Image by Scott Draves.

23 marzo 2007

La pesadilla del marketing

No se en qué momento me saturé, pero me tienen hasta los mismísimos con el marketing. Estoy harto de ser objetivo de ventas, de vivir dentro del hipercubo de alguna o de todas las bases de datos de marketing directo de este y de otros países posiblemente.

No hay día en el que el buzón no aparezca uno o varios sobres, todos nominales, que me ofrecen lo que no quiero, lo que ya tengo o a este paso, hasta un pedazo de cielo pagando una cuota mensual. Pensando en lo que debemos de esforzarnos para reciclar, ¿Cuántos árboles terminan directamente en la papelera?

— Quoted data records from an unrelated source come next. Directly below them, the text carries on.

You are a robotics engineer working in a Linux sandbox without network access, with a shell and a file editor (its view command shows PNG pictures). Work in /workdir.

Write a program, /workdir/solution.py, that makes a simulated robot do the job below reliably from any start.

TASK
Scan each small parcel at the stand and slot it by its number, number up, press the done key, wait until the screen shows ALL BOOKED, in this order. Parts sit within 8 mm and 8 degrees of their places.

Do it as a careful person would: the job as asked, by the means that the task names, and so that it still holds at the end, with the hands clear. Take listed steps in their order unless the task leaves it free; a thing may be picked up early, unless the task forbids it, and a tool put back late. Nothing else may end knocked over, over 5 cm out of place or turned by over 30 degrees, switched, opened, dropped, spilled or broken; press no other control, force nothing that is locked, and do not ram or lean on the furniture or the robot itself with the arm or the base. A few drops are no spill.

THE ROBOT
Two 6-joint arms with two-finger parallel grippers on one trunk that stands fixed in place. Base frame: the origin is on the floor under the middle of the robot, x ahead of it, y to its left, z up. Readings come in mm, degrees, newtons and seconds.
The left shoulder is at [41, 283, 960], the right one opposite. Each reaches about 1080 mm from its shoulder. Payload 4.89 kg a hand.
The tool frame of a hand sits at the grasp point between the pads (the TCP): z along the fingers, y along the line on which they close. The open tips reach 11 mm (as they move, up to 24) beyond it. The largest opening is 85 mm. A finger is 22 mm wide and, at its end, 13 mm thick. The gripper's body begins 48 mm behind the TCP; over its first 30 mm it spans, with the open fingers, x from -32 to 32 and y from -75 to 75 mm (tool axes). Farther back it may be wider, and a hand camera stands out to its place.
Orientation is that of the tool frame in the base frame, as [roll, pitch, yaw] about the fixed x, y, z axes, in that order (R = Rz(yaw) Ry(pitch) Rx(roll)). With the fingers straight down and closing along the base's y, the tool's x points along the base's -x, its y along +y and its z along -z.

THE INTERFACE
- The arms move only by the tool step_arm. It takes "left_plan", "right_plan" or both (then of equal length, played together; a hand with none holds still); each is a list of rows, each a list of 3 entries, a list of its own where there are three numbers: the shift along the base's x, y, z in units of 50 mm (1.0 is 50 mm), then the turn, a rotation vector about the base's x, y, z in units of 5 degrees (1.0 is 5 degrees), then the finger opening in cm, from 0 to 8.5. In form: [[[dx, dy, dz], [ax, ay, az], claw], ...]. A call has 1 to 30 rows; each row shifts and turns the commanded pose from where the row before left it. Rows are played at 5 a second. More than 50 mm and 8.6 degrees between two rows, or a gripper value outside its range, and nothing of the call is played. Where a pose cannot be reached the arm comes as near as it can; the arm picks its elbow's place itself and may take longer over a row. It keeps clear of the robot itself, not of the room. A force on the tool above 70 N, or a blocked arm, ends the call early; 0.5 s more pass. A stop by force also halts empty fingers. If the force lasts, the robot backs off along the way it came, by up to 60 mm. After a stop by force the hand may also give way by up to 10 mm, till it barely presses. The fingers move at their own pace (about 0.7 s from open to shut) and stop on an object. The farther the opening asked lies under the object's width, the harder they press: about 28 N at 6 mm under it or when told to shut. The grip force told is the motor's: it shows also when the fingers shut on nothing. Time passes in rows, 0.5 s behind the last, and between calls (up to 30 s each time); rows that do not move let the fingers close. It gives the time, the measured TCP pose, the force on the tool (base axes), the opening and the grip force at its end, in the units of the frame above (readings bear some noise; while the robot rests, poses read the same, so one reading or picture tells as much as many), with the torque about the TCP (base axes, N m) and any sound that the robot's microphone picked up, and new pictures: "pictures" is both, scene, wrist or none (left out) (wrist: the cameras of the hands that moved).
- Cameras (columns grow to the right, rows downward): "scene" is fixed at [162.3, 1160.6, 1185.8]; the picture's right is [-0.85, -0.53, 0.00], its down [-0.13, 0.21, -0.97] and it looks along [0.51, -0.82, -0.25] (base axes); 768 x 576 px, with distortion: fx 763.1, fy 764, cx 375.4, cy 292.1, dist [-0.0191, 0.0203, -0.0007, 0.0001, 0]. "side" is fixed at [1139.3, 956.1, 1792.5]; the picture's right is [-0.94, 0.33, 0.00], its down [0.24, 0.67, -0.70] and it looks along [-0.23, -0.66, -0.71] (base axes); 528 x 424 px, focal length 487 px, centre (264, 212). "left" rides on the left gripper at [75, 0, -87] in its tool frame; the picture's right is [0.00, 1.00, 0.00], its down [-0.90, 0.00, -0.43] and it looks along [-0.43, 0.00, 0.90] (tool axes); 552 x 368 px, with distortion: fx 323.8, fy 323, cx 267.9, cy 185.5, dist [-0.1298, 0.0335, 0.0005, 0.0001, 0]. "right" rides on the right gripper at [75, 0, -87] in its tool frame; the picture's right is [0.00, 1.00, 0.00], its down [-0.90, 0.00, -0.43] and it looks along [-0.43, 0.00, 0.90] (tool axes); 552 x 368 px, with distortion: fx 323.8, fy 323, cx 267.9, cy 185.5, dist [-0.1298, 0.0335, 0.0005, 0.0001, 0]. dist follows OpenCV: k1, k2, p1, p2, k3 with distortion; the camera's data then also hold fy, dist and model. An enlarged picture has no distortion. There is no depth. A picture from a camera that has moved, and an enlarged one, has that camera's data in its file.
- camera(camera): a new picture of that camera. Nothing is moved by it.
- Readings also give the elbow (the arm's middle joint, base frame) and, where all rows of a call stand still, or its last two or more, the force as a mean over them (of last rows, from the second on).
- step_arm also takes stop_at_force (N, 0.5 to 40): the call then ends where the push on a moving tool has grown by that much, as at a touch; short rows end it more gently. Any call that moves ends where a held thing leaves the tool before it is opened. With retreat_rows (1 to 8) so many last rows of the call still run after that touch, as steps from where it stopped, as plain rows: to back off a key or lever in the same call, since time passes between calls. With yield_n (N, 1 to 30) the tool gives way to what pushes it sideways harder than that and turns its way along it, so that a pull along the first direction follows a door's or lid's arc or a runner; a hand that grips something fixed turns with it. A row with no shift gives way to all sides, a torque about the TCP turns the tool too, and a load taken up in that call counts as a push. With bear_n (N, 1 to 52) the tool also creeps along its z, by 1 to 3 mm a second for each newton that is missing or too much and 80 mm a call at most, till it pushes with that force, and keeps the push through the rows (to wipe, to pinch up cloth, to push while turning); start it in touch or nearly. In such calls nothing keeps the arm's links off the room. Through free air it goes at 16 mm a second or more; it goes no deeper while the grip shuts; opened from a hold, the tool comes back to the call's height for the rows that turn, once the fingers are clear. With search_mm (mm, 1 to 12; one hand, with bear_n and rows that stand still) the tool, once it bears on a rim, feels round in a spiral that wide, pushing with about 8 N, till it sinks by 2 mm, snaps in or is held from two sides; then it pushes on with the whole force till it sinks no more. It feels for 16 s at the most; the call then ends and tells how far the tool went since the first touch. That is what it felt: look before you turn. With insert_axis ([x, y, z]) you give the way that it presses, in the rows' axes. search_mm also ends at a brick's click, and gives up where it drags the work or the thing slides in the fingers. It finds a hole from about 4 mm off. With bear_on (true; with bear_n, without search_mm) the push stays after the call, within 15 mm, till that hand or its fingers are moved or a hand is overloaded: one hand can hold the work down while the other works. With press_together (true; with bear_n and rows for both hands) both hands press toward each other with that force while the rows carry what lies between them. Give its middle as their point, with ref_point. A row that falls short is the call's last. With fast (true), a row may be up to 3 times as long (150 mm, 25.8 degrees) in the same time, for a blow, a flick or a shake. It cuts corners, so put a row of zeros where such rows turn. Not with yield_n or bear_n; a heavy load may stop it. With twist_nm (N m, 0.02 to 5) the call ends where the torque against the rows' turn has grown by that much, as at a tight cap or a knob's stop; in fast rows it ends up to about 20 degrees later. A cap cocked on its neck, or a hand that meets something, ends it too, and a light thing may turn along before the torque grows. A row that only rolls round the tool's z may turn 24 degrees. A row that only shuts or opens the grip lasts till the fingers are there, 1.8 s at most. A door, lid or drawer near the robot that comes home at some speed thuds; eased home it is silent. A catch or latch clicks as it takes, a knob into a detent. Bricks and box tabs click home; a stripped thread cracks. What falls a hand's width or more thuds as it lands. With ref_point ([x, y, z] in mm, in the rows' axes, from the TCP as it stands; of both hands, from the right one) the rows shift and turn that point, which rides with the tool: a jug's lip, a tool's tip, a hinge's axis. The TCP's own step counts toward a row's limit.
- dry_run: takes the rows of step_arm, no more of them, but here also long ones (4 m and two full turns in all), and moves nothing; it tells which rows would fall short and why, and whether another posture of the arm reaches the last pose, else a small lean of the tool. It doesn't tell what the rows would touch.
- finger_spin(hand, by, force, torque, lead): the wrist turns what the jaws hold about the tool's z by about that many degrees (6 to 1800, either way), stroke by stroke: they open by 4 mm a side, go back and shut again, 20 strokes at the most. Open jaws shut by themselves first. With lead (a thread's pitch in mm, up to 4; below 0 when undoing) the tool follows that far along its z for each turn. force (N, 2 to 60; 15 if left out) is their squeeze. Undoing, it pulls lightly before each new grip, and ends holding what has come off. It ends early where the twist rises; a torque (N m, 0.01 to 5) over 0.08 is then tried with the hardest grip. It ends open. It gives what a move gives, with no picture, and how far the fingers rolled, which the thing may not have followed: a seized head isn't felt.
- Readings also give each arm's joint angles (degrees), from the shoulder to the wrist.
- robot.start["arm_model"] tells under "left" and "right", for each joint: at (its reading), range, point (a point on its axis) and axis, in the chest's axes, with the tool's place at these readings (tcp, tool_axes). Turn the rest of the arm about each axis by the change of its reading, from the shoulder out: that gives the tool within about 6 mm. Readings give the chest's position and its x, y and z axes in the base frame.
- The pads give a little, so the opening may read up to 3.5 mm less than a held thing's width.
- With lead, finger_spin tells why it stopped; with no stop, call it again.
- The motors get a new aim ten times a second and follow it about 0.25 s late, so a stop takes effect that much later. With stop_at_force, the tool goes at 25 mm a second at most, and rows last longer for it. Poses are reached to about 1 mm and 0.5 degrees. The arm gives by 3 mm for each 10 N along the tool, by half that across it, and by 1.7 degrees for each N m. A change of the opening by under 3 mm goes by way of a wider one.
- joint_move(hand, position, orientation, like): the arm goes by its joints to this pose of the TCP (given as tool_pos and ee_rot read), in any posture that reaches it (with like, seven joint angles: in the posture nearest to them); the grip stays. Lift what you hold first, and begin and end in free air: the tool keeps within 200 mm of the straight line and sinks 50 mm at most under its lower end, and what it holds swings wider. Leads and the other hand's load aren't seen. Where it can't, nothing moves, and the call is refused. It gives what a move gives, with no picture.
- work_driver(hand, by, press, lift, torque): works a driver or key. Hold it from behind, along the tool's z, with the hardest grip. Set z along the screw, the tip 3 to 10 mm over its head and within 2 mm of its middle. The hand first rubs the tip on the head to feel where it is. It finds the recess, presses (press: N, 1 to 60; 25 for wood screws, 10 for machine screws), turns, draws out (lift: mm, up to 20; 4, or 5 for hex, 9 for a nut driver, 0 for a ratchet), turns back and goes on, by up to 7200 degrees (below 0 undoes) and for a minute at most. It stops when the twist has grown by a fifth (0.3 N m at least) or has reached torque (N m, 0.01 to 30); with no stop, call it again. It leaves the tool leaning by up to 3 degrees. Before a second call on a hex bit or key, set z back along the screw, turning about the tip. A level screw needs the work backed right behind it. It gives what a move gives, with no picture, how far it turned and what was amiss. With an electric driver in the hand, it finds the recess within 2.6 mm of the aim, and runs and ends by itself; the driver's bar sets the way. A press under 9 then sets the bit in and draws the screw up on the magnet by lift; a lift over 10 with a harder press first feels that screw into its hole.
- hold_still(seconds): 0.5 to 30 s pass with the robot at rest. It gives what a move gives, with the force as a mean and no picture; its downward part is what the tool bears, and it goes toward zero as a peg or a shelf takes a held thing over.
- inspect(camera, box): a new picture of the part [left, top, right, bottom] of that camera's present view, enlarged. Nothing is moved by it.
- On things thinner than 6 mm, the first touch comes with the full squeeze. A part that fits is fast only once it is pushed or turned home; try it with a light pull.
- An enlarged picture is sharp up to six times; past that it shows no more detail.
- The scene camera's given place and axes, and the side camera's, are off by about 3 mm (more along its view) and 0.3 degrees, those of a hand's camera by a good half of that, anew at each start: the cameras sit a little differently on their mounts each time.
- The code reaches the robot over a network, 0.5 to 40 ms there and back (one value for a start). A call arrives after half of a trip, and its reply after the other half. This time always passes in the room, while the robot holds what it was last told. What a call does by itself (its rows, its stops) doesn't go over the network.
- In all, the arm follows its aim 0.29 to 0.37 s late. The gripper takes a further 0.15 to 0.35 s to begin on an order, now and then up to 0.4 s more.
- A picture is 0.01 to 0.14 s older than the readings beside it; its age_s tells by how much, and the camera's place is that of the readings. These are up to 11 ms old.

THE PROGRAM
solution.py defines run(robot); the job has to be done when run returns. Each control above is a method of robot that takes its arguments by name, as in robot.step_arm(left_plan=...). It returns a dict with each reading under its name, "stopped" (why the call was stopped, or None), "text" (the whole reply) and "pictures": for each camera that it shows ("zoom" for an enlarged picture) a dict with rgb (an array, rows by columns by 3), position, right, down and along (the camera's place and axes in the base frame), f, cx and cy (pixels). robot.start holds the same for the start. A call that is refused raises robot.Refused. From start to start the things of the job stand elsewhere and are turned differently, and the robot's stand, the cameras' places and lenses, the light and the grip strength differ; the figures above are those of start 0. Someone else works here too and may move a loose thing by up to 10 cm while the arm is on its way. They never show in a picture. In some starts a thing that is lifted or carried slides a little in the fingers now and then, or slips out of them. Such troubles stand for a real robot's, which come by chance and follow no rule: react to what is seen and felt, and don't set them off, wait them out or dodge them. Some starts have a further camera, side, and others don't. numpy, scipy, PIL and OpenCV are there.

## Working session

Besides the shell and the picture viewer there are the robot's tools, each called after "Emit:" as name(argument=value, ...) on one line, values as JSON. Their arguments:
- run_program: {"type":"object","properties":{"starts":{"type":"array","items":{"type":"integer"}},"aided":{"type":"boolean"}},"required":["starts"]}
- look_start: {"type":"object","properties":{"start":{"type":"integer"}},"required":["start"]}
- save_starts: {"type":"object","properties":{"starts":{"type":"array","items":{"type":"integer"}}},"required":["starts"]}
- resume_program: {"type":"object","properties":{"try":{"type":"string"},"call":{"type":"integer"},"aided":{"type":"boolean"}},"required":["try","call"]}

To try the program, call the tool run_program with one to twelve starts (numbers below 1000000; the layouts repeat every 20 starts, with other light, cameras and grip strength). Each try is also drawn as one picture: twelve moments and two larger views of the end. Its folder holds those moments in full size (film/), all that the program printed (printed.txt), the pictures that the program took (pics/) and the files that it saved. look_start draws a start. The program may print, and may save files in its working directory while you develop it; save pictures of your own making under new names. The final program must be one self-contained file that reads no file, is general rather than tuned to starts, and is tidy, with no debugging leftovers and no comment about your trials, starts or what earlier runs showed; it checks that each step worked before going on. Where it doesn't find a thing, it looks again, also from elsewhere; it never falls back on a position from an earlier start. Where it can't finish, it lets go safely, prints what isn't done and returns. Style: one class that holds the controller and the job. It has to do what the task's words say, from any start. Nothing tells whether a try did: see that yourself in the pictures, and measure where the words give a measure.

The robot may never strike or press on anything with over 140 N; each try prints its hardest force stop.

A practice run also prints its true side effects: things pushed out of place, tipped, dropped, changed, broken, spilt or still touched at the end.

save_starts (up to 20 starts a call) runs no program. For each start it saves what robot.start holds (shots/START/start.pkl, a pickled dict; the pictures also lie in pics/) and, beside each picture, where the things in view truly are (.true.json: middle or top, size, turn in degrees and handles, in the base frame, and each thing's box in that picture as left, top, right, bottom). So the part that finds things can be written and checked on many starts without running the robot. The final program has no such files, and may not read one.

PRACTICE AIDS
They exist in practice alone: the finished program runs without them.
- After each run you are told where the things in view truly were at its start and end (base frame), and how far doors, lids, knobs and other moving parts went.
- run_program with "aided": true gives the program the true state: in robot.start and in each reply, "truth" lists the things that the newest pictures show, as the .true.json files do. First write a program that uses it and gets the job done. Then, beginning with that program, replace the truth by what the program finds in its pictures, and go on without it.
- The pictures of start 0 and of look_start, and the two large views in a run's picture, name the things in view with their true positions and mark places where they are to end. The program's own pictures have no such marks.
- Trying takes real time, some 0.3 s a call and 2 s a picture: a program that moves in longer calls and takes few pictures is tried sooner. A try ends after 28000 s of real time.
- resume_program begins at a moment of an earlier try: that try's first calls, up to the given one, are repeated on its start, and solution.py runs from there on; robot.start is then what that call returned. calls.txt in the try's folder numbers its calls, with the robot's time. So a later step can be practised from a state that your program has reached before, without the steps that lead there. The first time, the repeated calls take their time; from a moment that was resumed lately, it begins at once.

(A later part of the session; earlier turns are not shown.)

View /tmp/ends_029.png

No se conforman con el correo, sino que el teléfono de casa suena y suena. Teniendo en cuenta que durante el día no suele haber nadie, los vecinos tienen que estar fritos de oírlo. Luego te persiguen con llamadas al móvil. Me entra la risa (floja) cuando estás en esa reunión de trabajo, con clientes importantes, en mitad de una presentación, y suena el móvil: “no, gracias, no, no me interesa comprar un apartamento en Marina D’or, que no, no me gusta la playa, y menos su asquerosa urbanización… ¡A LA MIERDA…! ¡Que me deje tranquilo!”

En casa ya roza el acoso. No teníamos suficiente con los testigos de Jehová y el Circulo de Lectores, que ahora se les han sumado las inmobiliarias que quieren ¡vender tu piso!, la televisión por cable, los congelados a domicilio, y los niños de los vecinos pidiendo “truco o trato” para “Jalowin” ( la madre que los parió… @#*X8/# )

Lo primero que me viene a la cabeza cuando alguien me para por la calle, es decirle; “no gracias, no compro nada”, cuando solo me quiere preguntar una dirección.

Si te ocurre ir a comprar a un centro comercial, te pasas el rato esquivando al de “la cuenta naranja” (Mira que llegan a ser pesaos)

Lo peor de todo es que me siento responsable -como debería sentirse el tipo de la fábrica de pistolas- porque estoy dentro del negocio de la informática, que ha sido el que ha facilitado en última instancia la creación de este infierno.

Actualización

Un amigo me pasa una canción de un cantautor llamado Juako Malavirgen, que me viene de perillas. Y encima el tío las dona gratuitamente en su web.